Después del almuerzo Roma sucumbía en el sopor de agosto. El sol de medio día se quedaba inmóvil en el centro del cielo, y en el silencio de las dos de la tarde sólo se oía el rumor del agua, que es la voz natural de Roma. Pero hacia las siete de la noche las ventanas se abrían de golpe para convocar el aire fresco que empezaba a moverse, y una muchedumbre jubilosa se echaba a las calles sin ningún propósito distinto que el de vivir, en medio de los petardos de las motocicletas, los gritos de los vendedores de sandía y las canciones de amor entre las flores de las terrazas.
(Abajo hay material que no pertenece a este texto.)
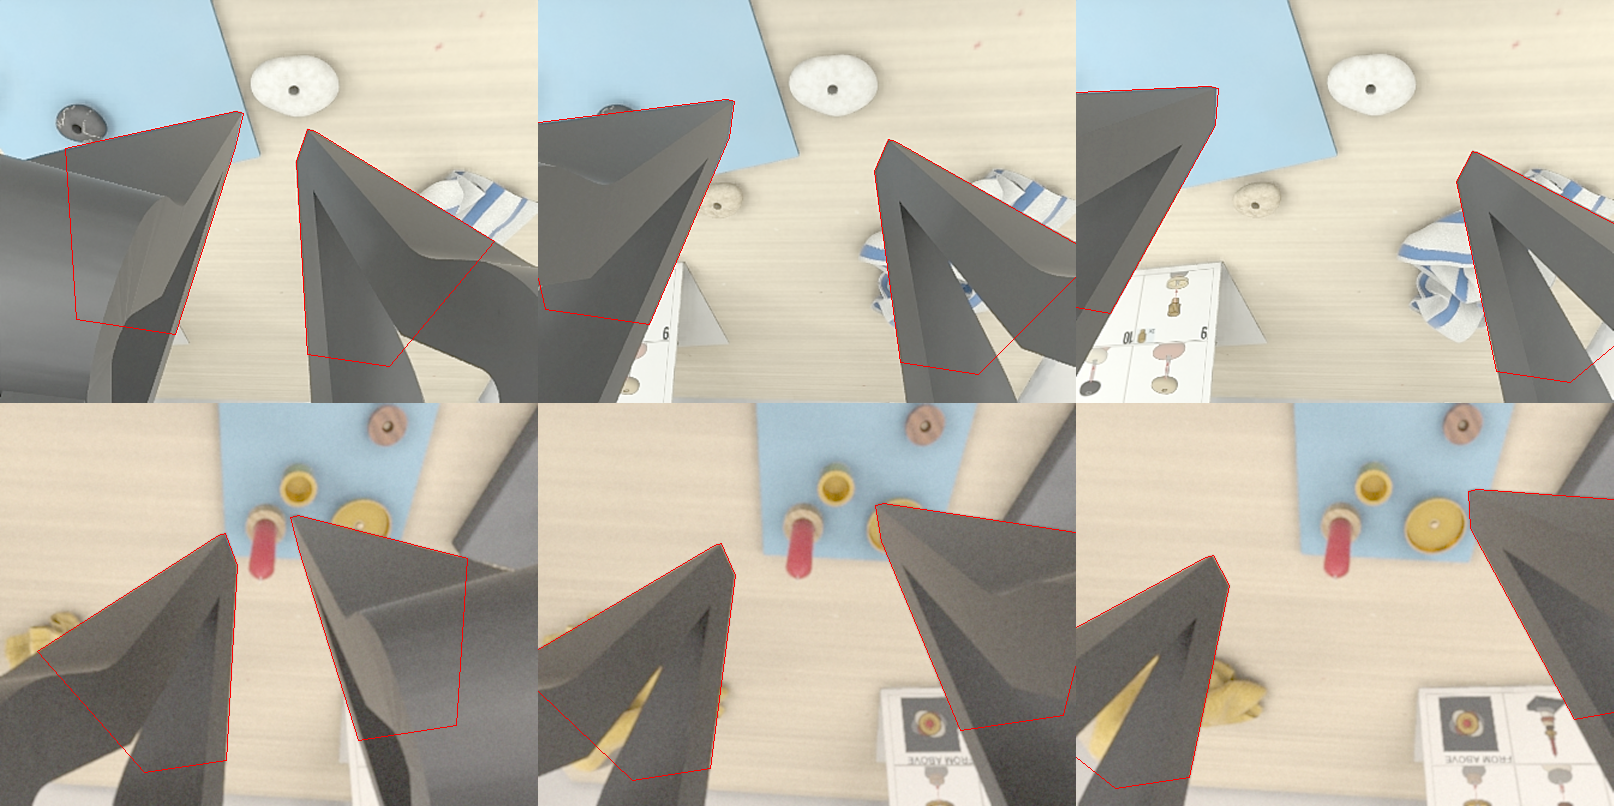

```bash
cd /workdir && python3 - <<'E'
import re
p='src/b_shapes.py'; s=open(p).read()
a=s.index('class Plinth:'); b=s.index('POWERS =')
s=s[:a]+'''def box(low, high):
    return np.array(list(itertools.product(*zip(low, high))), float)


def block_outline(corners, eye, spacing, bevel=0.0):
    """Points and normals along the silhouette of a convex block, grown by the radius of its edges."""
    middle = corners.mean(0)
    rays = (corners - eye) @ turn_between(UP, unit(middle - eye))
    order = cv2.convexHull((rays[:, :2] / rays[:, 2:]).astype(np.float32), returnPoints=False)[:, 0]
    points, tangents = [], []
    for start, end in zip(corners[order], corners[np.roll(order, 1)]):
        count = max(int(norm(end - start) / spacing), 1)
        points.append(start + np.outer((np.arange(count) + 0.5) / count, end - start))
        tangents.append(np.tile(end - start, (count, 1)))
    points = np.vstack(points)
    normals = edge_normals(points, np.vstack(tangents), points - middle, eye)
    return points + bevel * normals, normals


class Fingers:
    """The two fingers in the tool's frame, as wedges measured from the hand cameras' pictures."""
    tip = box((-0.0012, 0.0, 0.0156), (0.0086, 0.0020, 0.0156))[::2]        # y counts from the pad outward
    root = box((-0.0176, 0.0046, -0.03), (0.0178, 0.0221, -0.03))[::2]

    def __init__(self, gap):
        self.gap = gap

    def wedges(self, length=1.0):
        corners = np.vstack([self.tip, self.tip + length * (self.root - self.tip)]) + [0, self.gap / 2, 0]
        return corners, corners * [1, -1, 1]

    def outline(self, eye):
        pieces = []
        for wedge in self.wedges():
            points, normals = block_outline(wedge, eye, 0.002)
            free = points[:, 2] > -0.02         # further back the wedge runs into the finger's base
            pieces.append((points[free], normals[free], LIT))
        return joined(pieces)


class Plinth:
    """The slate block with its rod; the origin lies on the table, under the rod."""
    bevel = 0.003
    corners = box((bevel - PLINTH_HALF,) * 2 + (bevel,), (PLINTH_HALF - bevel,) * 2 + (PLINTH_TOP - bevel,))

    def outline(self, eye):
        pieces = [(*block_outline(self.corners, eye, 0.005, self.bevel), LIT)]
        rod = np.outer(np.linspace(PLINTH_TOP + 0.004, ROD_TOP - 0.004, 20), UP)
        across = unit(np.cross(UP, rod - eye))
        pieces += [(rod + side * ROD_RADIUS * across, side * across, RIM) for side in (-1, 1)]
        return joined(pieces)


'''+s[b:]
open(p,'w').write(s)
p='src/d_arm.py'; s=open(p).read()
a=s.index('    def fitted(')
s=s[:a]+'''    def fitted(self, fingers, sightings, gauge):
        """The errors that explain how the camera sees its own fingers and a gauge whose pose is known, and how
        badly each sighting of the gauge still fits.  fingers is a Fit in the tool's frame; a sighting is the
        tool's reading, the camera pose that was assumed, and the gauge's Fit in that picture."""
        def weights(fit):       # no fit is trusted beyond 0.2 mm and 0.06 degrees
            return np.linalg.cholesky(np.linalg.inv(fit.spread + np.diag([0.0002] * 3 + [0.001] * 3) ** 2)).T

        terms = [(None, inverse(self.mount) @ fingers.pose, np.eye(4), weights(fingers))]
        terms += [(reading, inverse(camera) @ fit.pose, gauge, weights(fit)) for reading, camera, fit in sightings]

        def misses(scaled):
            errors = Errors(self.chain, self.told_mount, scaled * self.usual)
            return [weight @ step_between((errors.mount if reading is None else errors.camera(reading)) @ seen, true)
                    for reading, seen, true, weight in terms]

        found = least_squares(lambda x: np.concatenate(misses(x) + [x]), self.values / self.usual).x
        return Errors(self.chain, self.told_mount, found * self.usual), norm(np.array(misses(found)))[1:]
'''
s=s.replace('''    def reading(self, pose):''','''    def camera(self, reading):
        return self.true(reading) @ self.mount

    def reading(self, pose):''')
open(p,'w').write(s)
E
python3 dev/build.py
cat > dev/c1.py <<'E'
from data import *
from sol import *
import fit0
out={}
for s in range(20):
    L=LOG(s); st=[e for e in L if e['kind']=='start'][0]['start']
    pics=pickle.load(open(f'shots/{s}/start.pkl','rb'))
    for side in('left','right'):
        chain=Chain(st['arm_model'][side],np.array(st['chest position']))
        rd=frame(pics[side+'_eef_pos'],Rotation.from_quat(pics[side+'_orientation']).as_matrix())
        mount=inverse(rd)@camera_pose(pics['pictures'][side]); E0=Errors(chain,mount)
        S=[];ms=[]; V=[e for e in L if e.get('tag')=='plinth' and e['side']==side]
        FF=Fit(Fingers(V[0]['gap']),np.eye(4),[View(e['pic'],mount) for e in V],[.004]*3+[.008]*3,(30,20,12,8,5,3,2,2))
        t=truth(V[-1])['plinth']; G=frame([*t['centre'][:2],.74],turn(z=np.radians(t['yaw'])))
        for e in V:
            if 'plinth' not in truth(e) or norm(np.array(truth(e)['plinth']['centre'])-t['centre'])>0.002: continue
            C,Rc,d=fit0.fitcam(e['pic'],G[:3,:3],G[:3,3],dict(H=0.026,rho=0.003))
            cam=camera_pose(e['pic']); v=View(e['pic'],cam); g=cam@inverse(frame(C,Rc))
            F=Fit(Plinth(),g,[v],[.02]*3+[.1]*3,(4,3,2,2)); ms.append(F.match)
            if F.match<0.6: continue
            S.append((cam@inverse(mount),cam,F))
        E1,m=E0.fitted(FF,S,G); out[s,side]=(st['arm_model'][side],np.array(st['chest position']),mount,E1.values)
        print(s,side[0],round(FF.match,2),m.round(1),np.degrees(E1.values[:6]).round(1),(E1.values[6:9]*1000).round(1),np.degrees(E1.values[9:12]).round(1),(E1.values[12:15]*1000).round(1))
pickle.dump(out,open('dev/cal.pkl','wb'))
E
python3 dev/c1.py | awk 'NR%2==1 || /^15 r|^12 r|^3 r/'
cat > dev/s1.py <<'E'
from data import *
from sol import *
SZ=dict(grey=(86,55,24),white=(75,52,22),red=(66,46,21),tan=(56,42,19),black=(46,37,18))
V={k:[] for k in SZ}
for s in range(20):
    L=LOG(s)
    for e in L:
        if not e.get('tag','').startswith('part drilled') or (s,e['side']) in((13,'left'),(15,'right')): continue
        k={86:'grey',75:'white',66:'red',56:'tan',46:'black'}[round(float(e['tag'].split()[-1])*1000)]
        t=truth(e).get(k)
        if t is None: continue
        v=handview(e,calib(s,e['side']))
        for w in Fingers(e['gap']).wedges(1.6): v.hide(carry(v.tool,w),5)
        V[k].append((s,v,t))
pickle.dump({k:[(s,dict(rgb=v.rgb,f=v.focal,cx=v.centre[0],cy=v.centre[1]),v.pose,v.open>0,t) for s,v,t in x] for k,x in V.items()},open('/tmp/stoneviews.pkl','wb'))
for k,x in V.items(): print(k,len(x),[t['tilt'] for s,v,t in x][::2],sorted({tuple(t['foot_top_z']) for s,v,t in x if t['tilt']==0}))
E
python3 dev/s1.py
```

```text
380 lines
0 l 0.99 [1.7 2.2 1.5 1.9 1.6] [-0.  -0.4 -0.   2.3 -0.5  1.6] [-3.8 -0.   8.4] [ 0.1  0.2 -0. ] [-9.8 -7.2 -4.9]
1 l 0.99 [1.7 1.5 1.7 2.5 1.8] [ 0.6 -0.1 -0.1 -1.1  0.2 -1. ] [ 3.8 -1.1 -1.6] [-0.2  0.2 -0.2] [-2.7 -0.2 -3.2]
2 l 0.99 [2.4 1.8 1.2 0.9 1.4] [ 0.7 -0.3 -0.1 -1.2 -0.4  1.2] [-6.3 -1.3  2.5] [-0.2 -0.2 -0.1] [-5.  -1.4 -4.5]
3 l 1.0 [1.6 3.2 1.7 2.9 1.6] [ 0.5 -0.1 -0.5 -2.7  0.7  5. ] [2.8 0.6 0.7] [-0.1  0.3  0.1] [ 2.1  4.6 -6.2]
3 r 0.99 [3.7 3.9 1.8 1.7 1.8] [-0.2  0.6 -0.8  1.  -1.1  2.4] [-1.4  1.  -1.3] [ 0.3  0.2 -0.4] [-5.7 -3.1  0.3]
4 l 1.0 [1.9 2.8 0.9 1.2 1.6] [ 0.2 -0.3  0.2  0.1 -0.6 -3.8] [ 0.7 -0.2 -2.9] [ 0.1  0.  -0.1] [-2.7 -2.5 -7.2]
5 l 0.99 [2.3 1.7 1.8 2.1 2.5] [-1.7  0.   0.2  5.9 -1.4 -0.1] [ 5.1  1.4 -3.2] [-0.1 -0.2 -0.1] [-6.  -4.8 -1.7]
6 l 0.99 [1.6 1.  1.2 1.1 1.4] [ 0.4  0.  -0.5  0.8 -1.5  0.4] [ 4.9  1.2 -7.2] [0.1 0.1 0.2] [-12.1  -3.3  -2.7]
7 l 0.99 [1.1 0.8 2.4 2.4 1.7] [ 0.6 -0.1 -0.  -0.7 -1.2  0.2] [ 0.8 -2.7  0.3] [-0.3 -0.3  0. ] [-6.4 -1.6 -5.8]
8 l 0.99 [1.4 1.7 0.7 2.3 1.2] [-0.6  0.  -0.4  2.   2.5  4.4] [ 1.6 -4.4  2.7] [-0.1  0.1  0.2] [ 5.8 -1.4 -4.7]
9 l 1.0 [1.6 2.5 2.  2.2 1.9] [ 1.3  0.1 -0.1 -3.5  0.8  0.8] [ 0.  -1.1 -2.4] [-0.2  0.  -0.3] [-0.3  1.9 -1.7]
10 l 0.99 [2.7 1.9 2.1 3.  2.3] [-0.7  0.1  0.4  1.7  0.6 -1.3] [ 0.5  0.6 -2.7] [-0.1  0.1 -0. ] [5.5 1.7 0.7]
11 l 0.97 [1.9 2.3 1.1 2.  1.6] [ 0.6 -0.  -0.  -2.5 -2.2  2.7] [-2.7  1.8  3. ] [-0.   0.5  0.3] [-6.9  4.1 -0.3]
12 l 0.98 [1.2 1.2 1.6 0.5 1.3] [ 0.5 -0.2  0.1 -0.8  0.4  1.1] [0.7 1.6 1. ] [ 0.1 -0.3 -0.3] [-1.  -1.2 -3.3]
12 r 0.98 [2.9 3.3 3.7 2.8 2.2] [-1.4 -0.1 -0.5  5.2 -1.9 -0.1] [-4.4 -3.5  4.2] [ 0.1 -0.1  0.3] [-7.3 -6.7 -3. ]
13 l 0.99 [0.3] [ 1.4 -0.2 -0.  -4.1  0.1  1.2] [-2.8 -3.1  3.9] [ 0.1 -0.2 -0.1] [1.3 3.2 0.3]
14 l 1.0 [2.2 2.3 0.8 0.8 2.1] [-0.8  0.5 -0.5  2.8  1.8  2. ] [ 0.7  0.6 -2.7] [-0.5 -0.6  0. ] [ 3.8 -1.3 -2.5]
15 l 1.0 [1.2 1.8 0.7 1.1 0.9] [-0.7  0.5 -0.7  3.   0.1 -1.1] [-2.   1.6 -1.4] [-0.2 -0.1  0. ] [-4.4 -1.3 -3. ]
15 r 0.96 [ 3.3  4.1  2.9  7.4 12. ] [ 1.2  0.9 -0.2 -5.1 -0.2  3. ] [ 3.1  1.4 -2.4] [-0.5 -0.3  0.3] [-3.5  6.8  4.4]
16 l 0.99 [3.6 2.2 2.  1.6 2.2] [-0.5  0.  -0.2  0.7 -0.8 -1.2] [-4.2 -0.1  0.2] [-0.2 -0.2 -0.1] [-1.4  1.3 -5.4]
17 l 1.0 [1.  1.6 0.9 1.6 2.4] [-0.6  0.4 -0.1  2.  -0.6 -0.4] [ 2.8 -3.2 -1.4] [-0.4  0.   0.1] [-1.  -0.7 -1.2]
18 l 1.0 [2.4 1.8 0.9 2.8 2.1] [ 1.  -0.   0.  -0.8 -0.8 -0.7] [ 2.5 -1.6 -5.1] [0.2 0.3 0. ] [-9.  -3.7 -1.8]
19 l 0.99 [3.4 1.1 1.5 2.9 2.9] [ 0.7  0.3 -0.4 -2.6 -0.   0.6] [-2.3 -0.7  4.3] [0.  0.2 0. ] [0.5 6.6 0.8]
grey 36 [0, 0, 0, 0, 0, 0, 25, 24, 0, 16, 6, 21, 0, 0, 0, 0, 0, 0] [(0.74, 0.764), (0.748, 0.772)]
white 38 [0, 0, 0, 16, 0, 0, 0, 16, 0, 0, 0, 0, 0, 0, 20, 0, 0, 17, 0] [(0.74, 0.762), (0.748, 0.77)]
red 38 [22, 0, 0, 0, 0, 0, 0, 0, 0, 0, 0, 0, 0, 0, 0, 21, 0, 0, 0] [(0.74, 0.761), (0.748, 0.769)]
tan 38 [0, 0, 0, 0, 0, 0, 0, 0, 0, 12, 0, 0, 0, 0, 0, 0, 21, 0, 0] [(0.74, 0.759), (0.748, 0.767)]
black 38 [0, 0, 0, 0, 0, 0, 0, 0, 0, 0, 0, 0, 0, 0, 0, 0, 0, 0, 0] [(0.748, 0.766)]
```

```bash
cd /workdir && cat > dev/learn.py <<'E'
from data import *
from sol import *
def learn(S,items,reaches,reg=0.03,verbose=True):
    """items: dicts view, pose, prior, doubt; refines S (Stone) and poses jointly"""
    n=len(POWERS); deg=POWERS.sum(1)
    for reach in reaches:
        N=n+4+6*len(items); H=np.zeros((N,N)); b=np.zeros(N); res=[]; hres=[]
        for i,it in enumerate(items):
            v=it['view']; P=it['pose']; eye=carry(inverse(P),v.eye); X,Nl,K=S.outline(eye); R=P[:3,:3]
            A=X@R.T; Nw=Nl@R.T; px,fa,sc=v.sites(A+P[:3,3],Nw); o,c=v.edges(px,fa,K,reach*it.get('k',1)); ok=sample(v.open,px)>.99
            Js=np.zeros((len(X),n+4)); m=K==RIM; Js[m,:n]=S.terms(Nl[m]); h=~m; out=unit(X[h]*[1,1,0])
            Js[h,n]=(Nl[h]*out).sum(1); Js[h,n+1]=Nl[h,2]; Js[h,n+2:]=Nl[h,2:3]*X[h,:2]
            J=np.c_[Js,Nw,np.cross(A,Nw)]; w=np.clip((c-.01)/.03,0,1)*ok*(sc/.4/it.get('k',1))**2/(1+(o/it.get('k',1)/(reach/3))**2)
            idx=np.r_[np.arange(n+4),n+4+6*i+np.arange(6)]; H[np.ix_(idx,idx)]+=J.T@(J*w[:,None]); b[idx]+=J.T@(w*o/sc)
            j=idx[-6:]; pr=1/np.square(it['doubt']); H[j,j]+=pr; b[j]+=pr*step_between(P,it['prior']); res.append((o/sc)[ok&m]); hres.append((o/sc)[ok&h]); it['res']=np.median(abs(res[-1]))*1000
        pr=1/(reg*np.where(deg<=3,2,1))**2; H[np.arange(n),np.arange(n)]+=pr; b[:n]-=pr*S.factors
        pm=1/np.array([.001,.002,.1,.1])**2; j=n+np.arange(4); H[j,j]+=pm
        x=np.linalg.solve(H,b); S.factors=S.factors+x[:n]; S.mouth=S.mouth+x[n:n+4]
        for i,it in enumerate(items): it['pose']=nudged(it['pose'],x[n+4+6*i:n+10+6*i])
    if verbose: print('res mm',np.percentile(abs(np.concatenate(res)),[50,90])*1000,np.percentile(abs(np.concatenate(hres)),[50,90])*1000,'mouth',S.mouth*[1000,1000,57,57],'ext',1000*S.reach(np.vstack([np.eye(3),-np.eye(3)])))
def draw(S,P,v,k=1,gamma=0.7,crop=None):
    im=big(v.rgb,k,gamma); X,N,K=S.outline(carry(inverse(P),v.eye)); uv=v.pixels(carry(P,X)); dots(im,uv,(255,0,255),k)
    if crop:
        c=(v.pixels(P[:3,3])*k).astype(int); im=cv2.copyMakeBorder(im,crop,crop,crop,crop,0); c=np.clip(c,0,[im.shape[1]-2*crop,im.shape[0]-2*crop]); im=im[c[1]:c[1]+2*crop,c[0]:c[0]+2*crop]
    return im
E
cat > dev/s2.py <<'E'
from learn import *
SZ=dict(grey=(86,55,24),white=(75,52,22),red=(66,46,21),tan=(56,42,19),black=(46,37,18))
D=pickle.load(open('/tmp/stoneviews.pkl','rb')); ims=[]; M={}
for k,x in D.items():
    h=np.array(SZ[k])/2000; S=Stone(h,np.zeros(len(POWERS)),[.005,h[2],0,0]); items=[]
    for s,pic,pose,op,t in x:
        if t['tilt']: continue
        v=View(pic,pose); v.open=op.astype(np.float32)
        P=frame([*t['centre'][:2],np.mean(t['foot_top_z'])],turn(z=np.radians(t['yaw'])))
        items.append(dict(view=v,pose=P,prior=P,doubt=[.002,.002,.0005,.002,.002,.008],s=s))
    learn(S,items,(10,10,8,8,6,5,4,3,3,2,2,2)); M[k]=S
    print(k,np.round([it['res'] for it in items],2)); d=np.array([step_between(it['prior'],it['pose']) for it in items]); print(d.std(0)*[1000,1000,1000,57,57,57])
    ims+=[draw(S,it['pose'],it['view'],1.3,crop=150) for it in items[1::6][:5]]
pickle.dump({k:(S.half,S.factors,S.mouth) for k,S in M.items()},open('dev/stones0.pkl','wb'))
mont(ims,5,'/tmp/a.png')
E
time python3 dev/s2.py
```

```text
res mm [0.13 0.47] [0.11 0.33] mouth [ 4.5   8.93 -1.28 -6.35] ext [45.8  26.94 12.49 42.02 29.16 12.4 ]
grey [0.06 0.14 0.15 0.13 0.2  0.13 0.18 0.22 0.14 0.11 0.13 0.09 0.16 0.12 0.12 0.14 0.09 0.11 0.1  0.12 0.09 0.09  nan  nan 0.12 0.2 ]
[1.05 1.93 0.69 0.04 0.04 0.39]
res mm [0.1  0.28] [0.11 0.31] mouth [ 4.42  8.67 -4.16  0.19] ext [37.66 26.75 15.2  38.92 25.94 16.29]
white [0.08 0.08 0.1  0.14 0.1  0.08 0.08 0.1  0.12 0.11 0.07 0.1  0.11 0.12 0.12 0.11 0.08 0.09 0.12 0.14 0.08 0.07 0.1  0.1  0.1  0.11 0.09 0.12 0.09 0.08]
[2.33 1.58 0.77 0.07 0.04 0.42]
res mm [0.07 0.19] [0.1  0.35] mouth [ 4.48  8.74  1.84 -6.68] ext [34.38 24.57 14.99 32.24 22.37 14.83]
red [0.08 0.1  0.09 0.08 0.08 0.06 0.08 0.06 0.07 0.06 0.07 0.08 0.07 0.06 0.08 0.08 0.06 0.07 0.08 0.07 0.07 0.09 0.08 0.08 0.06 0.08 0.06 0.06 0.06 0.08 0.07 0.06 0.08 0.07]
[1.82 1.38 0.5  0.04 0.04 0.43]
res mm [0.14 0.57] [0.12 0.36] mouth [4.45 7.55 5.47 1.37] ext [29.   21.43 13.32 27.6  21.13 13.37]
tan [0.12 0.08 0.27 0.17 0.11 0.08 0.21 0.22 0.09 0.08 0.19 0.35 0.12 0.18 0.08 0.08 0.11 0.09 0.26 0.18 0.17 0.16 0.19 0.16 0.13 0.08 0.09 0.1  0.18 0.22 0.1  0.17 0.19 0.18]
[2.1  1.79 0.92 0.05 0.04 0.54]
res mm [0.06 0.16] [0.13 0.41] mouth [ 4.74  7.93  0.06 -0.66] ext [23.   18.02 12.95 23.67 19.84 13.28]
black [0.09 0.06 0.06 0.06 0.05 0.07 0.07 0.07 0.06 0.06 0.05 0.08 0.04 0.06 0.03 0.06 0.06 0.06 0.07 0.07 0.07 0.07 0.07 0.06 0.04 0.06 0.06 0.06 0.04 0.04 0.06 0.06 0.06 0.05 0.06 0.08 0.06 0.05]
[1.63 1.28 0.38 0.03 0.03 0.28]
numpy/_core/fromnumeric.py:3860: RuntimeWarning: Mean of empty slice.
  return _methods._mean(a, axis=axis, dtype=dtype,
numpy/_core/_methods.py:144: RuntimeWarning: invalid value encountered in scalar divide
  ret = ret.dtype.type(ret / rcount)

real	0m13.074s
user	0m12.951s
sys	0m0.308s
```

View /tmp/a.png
El tenor y yo no hacíamos la siesta. Íbamos en su vespa, él conduciendo y yo en la parrilla, y les llevábamos helados y chocolates a las putitas de verano que mariposeaban bajo los laureles centenarios de la Villa Borghese, en busca de turistas desvelados a pleno sol. Eran bellas, pobres, cariñosas, como la mayoría de las italianas de aquel tiempo, vestidas de organza azul, de popelina rosada, de lino verde, y se protegían del sol con las sombrillas apolilladas por las lluvias de la guerra reciente. Era un placer humano estar con ellas, porque saltaban por encima de las leyes del oficio y se daban el lujo de perder un buen cliente para irse con nosotros a tomar un café bien conservado en el bar de la esquina, o a pasear en las carrozas de alquiler por los senderos del parque, o a dolernos de los reyes destronados y sus amantes trágicas que cabalgaban al atardecer en el galoppatoio. Más de una vez les servíamos de intérpretes con algún gringo descarriado.

No fue por ellas que llevamos a Margarito Duarte a la Villa Borghese, sino para que conociera el león. Vivía en libertad en un islote desértico circundado por un foso profundo, y tan pronto como nos divisó en la otra orilla empezó a rugir con un desasosiego que sorprendió a su guardián. Los visitantes del parque acudieron sorprendidos. El tenor trató de identificarse con su do de pecho matinal, pero el león no le prestó atención. Parecía rugir hacia todos nosotros sin distinción, pero el vigilante se dio cuenta al instante de que sólo rugía por Margarito. Así fue: para donde él se moviera se movía el león, y tan pronto como se escondía dejaba de rugir. El vigilante, que era doctor en letras clásicas de la universidad de Siena, pensó que Margarito debió estar ese día con otros leones que lo habían contaminado de su olor. Aparte de esa explicación, que era inválida, no se le ocurrió otra.

–En todo caso –dijo– no son rugidos de guerra sino de compasión.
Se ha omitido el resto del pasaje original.